The Intensity is trying to be an awful lot of things- clitoral vibrator, dildo, g-spotter, electro-stimulation, and kegel exerciser. It’s even trying to appeal to the wide range of preferences for insertable size. Unfortunately, I think they’re trying to ride all the horses with one butt.
I have so many thoughts and feelings on this, but they’re scattered and rant-y. So let’s just start with the base particulars, and then jump on into that list I just rattled off, shall we? Intensity is made of silicone, so that’s good. It has two metal electrodes on the insertion point. The silicone around those looks pretty well cast around it actually, so I don’t feel like cleaning is going to be a chore to ensure proper hygiene. So that’s good too. It uses four AAA batteries, which is not too bad, at least it’s not AAAA’s or somesuch impossible to find size. It… uhm… yeah, I think I’m out of what passes as nice things to say…

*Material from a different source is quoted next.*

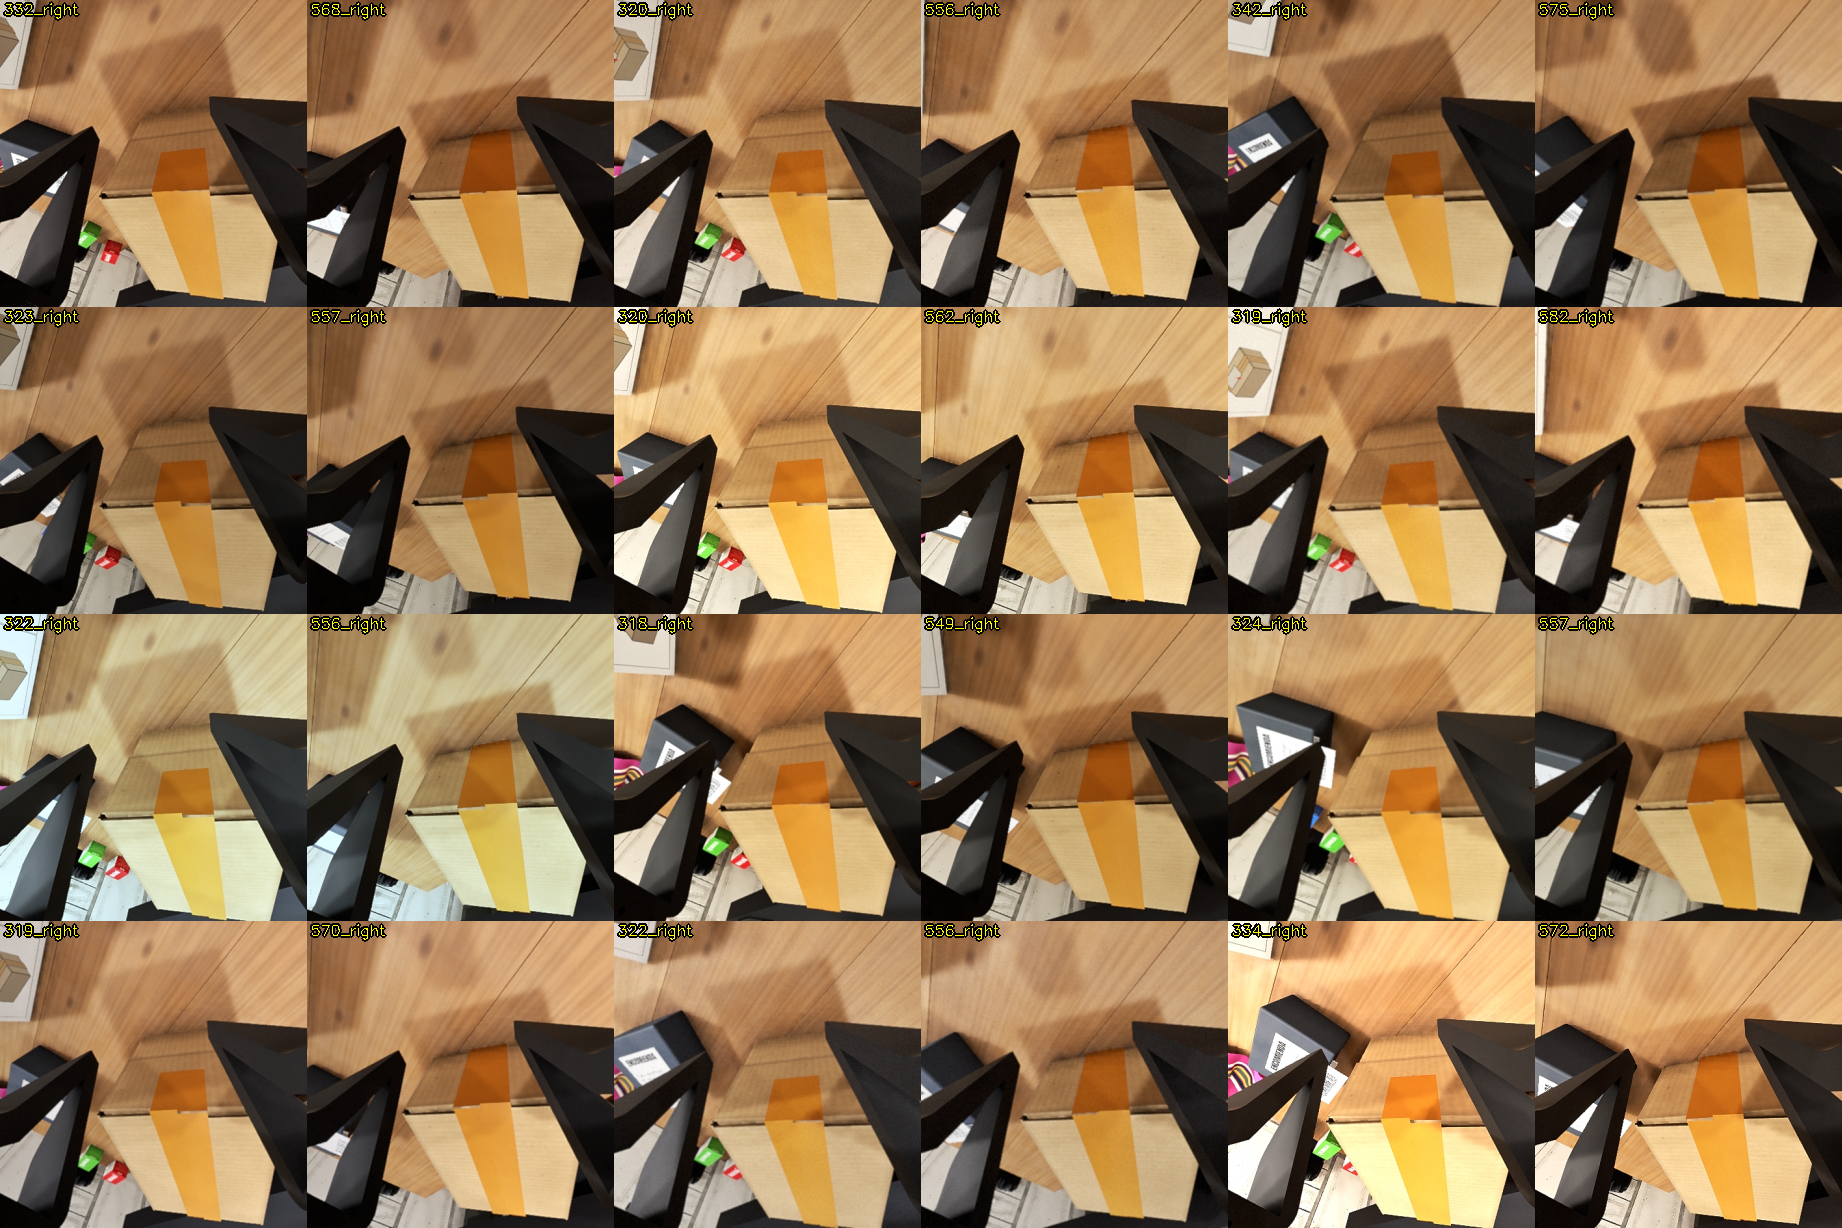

Before I jump into my list of Things That Are Wrong With This Toy, I need to say a few words about the battery compartment. I’d normally not mention the battery compartment but in this case I feel I have to. This is a device designed for women, and I’d hazard to say that most women I encounter on my day-to-day activity tend more towards the femme side of things. This battery compartment is most decidedly NOT femme-friendly. My nails aren’t particularly long, just a smidge past the tips of my fingers, but I couldn’t grasp the little twisty bit because my nails are too long. I dunno about you, but I don’t feel like I should have to change my manicure habits on account of a sextoy.
There is an “On/Off” power button, and two sets of controls on the Intensity, one marked “V” and “S” with up and down arrows for each, and a series of indicator LEDs. “V” for vibration, and “S” for… shock? I’m guessing they meant stimulation, but I’m going with shock based on my experiences with this thing. The tricky part is that I can never quite remember if the controls are designed with up/down oriented for when I’m just looking at the toy, or for when it’s inserted in me. This is problematic later, particularly when we get to the shock parts.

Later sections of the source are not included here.